Let us contrast this pope in his pride with a cardinal in his fall. “When Wolsey,” says Mr. Hunter the antiquary, “was dismissed by his tyrannical master to his northern diocese, he passed many weeks at Scrooby. It is a pleasing picture which his faithful servant, Cavendish, gives of him at this period of his life:—‘Ministering many deeds of charity, and attending on Sundays at some parish church in the neighbourhood; hearing or saying mass himself, and causing some one of his chaplains to preach to the people; and that done, he would dine in some honest house of that town, where should be distributed to the poor a great alms, as well of meat and drink, as of money to supply the want of sufficient meat, if the number of the poor did so exceed of necessity.’” Wolsey was no saint certainly, but he was as honest a man as Pius, and a wiser when he fed the poor rather than kiss their ulcers.
But there is no accounting for taste; the Russian Boniface used to roll himself among thorns and nettles, in order to get an appetite, or to punish himself for indulging over much. St. Germanus, on the other hand, commenced every repast by putting ashes into his mouth;—the modern custom of beginning with oysters is certainly better both for taste and stomach. St. Walthen took wine, but then he put spiders in it. St. Dominic, too, was singular in his diet, and he sometimes spent his half-hour before dinner in one of the most curious positions that gentlemen could possibly fix upon.
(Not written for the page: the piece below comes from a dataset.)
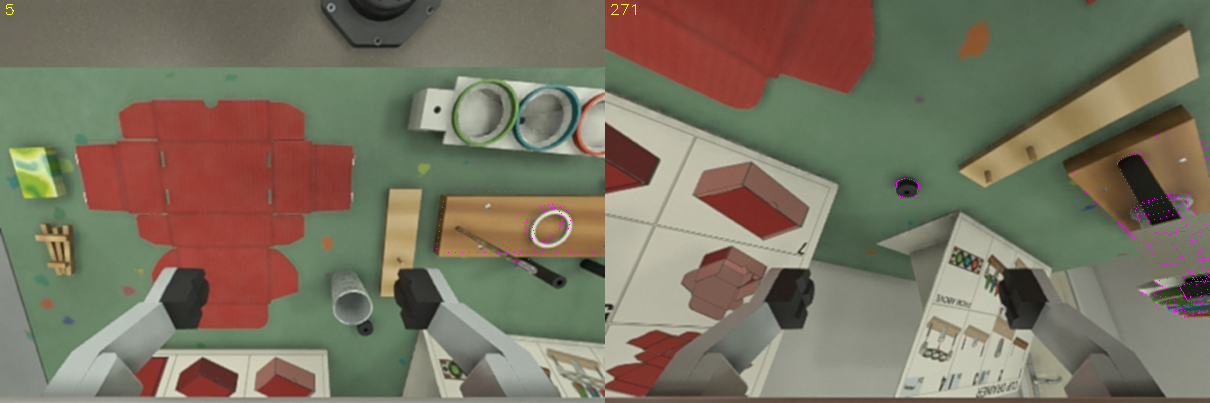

The Abbot of St. Vincent’s one day desired his company at dinner, but at the usual hour the saint was in church, and had forgotten the invitation. In the meantime the turkey and chine were spoiling, and the hungry abbot despatched a monk in quest of the loiterer; the messenger hurried to the church, where, to his very considerable astonishment, he beheld St. Dominic “ravished in an ecstasy,” whatever that may mean, “raised several cubits above the ground, and without motion.” The Saint, on being told that dinner was ready, graciously smiled at the intelligence, and gently descended to the ground.